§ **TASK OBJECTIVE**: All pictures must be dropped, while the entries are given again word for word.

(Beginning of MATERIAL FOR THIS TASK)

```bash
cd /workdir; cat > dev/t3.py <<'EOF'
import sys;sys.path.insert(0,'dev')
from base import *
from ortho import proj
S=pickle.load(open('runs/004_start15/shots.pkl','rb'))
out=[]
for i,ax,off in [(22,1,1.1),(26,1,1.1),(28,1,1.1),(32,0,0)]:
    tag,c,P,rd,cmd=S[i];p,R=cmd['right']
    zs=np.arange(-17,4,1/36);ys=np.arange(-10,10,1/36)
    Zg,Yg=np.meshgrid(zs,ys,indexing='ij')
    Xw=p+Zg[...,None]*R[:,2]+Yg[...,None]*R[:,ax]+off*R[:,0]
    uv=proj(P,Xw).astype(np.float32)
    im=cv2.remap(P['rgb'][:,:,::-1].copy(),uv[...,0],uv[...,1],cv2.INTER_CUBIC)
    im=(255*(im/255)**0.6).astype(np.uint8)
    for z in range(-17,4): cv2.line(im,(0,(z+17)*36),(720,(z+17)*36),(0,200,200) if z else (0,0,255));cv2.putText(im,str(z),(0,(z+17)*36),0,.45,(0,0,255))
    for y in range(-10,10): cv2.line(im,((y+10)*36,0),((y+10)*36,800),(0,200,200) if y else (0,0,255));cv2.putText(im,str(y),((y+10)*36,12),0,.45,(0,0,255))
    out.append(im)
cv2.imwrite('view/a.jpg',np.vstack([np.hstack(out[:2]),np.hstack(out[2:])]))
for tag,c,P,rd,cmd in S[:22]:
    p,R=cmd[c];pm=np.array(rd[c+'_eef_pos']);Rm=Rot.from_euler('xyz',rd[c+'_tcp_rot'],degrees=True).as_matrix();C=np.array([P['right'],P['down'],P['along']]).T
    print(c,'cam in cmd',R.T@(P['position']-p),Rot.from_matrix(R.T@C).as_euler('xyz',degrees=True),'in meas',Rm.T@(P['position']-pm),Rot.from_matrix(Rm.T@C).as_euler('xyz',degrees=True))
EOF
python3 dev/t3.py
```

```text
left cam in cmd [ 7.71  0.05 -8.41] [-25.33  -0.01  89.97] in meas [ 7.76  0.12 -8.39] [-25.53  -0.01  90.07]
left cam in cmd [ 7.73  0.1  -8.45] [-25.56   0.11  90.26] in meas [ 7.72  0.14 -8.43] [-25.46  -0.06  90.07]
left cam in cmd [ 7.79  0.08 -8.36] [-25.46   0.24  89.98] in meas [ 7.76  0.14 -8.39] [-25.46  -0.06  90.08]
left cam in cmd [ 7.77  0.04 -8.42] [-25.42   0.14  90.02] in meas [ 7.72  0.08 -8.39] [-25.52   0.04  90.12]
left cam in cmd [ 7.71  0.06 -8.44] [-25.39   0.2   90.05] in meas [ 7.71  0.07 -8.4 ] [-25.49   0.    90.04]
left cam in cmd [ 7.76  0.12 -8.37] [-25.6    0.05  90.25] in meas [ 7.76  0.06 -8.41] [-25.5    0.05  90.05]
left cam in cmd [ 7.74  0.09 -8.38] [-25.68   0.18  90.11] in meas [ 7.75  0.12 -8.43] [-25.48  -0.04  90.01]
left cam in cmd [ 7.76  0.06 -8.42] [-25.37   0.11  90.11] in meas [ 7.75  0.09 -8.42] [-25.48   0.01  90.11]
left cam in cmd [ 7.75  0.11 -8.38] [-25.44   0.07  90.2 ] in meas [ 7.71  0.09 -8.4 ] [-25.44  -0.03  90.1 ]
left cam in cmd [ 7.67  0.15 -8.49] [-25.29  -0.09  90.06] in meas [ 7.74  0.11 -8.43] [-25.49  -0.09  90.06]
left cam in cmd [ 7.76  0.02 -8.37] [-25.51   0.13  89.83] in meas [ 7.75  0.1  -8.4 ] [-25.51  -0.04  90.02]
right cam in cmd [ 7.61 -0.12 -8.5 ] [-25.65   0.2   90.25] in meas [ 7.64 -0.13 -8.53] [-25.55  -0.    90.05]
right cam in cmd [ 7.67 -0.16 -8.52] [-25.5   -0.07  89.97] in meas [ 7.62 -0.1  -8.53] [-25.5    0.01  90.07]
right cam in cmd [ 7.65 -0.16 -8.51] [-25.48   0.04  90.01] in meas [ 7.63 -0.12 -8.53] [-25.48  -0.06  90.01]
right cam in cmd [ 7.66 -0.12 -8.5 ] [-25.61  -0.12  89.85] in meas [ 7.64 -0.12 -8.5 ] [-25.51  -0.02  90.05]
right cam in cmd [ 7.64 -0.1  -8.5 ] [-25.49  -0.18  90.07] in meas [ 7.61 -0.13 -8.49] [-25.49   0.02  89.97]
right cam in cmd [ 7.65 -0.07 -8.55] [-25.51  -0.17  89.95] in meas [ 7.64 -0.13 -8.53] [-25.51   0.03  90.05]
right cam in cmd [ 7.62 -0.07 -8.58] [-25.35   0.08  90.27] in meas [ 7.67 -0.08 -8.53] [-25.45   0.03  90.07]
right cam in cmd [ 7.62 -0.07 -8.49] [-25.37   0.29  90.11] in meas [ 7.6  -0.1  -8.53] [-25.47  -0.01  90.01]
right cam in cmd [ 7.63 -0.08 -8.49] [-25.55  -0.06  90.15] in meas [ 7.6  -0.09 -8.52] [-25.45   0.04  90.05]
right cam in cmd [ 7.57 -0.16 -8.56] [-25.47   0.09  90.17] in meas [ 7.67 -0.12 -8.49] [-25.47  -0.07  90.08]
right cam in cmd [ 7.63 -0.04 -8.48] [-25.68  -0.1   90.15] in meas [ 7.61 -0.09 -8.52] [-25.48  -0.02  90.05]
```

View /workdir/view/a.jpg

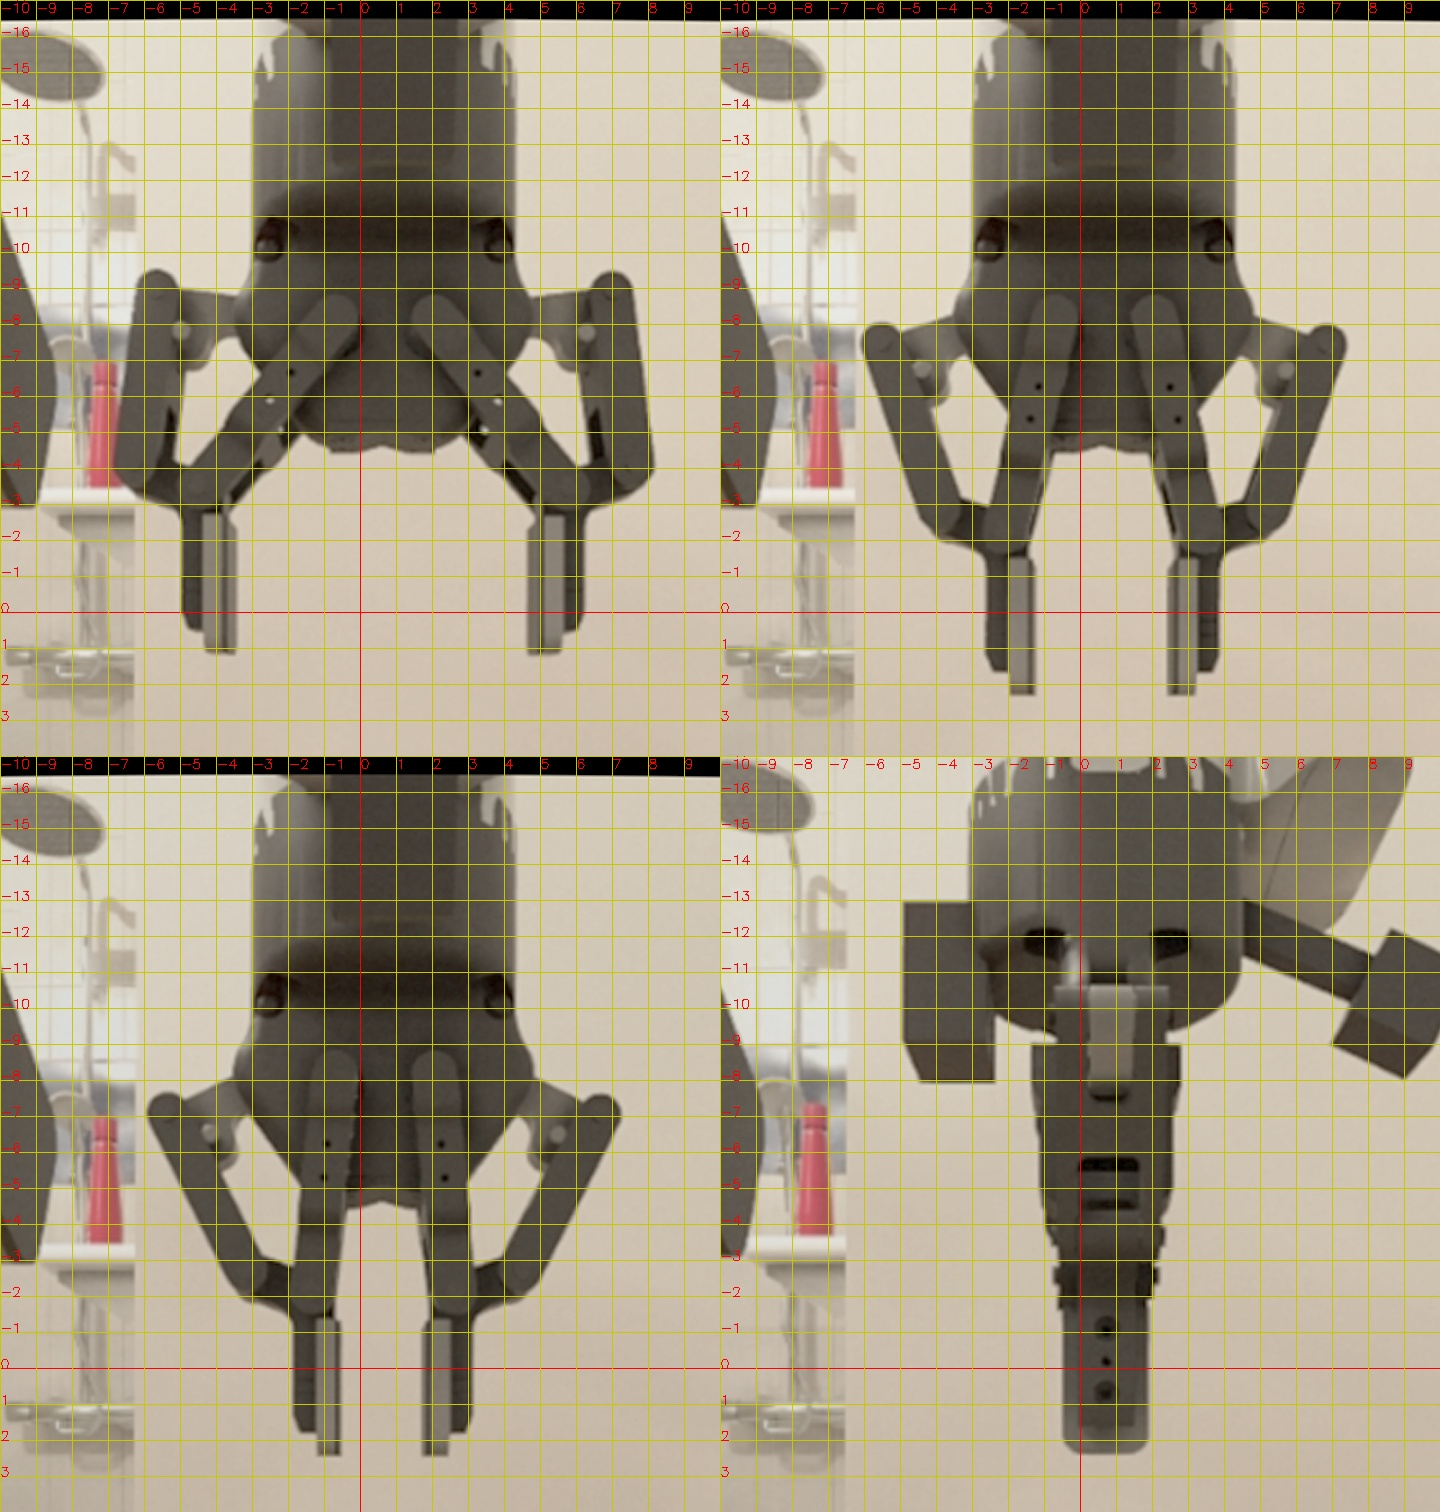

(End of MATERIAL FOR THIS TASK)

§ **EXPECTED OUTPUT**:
```bash
cd /workdir; cat > dev/t3.py <<'EOF'
import sys;sys.path.insert(0,'dev')
from base import *
from ortho import proj
S=pickle.load(open('runs/004_start15/shots.pkl','rb'))
out=[]
for i,ax,off in [(22,1,1.1),(26,1,1.1),(28,1,1.1),(32,0,0)]:
    tag,c,P,rd,cmd=S[i];p,R=cmd['right']
    zs=np.arange(-17,4,1/36);ys=np.arange(-10,10,1/36)
    Zg,Yg=np.meshgrid(zs,ys,indexing='ij')
    Xw=p+Zg[...,None]*R[:,2]+Yg[...,None]*R[:,ax]+off*R[:,0]
    uv=proj(P,Xw).astype(np.float32)
    im=cv2.remap(P['rgb'][:,:,::-1].copy(),uv[...,0],uv[...,1],cv2.INTER_CUBIC)
    im=(255*(im/255)**0.6).astype(np.uint8)
    for z in range(-17,4): cv2.line(im,(0,(z+17)*36),(720,(z+17)*36),(0,200,200) if z else (0,0,255));cv2.putText(im,str(z),(0,(z+17)*36),0,.45,(0,0,255))
    for y in range(-10,10): cv2.line(im,((y+10)*36,0),((y+10)*36,800),(0,200,200) if y else (0,0,255));cv2.putText(im,str(y),((y+10)*36,12),0,.45,(0,0,255))
    out.append(im)
cv2.imwrite('view/a.jpg',np.vstack([np.hstack(out[:2]),np.hstack(out[2:])]))
for tag,c,P,rd,cmd in S[:22]:
    p,R=cmd[c];pm=np.array(rd[c+'_eef_pos']);Rm=Rot.from_euler('xyz',rd[c+'_tcp_rot'],degrees=True).as_matrix();C=np.array([P['right'],P['down'],P['along']]).T
    print(c,'cam in cmd',R.T@(P['position']-p),Rot.from_matrix(R.T@C).as_euler('xyz',degrees=True),'in meas',Rm.T@(P['position']-pm),Rot.from_matrix(Rm.T@C).as_euler('xyz',degrees=True))
EOF
python3 dev/t3.py
```

```text
left cam in cmd [ 7.71  0.05 -8.41] [-25.33  -0.01  89.97] in meas [ 7.76  0.12 -8.39] [-25.53  -0.01  90.07]
left cam in cmd [ 7.73  0.1  -8.45] [-25.56   0.11  90.26] in meas [ 7.72  0.14 -8.43] [-25.46  -0.06  90.07]
left cam in cmd [ 7.79  0.08 -8.36] [-25.46   0.24  89.98] in meas [ 7.76  0.14 -8.39] [-25.46  -0.06  90.08]
left cam in cmd [ 7.77  0.04 -8.42] [-25.42   0.14  90.02] in meas [ 7.72  0.08 -8.39] [-25.52   0.04  90.12]
left cam in cmd [ 7.71  0.06 -8.44] [-25.39   0.2   90.05] in meas [ 7.71  0.07 -8.4 ] [-25.49   0.    90.04]
left cam in cmd [ 7.76  0.12 -8.37] [-25.6    0.05  90.25] in meas [ 7.76  0.06 -8.41] [-25.5    0.05  90.05]
left cam in cmd [ 7.74  0.09 -8.38] [-25.68   0.18  90.11] in meas [ 7.75  0.12 -8.43] [-25.48  -0.04  90.01]
left cam in cmd [ 7.76  0.06 -8.42] [-25.37   0.11  90.11] in meas [ 7.75  0.09 -8.42] [-25.48   0.01  90.11]
left cam in cmd [ 7.75  0.11 -8.38] [-25.44   0.07  90.2 ] in meas [ 7.71  0.09 -8.4 ] [-25.44  -0.03  90.1 ]
left cam in cmd [ 7.67  0.15 -8.49] [-25.29  -0.09  90.06] in meas [ 7.74  0.11 -8.43] [-25.49  -0.09  90.06]
left cam in cmd [ 7.76  0.02 -8.37] [-25.51   0.13  89.83] in meas [ 7.75  0.1  -8.4 ] [-25.51  -0.04  90.02]
right cam in cmd [ 7.61 -0.12 -8.5 ] [-25.65   0.2   90.25] in meas [ 7.64 -0.13 -8.53] [-25.55  -0.    90.05]
right cam in cmd [ 7.67 -0.16 -8.52] [-25.5   -0.07  89.97] in meas [ 7.62 -0.1  -8.53] [-25.5    0.01  90.07]
right cam in cmd [ 7.65 -0.16 -8.51] [-25.48   0.04  90.01] in meas [ 7.63 -0.12 -8.53] [-25.48  -0.06  90.01]
right cam in cmd [ 7.66 -0.12 -8.5 ] [-25.61  -0.12  89.85] in meas [ 7.64 -0.12 -8.5 ] [-25.51  -0.02  90.05]
right cam in cmd [ 7.64 -0.1  -8.5 ] [-25.49  -0.18  90.07] in meas [ 7.61 -0.13 -8.49] [-25.49   0.02  89.97]
right cam in cmd [ 7.65 -0.07 -8.55] [-25.51  -0.17  89.95] in meas [ 7.64 -0.13 -8.53] [-25.51   0.03  90.05]
right cam in cmd [ 7.62 -0.07 -8.58] [-25.35   0.08  90.27] in meas [ 7.67 -0.08 -8.53] [-25.45   0.03  90.07]
right cam in cmd [ 7.62 -0.07 -8.49] [-25.37   0.29  90.11] in meas [ 7.6  -0.1  -8.53] [-25.47  -0.01  90.01]
right cam in cmd [ 7.63 -0.08 -8.49] [-25.55  -0.06  90.15] in meas [ 7.6  -0.09 -8.52] [-25.45   0.04  90.05]
right cam in cmd [ 7.57 -0.16 -8.56] [-25.47   0.09  90.17] in meas [ 7.67 -0.12 -8.49] [-25.47  -0.07  90.08]
right cam in cmd [ 7.63 -0.04 -8.48] [-25.68  -0.1   90.15] in meas [ 7.61 -0.09 -8.52] [-25.48  -0.02  90.05]
```

View /workdir/view/a.jpg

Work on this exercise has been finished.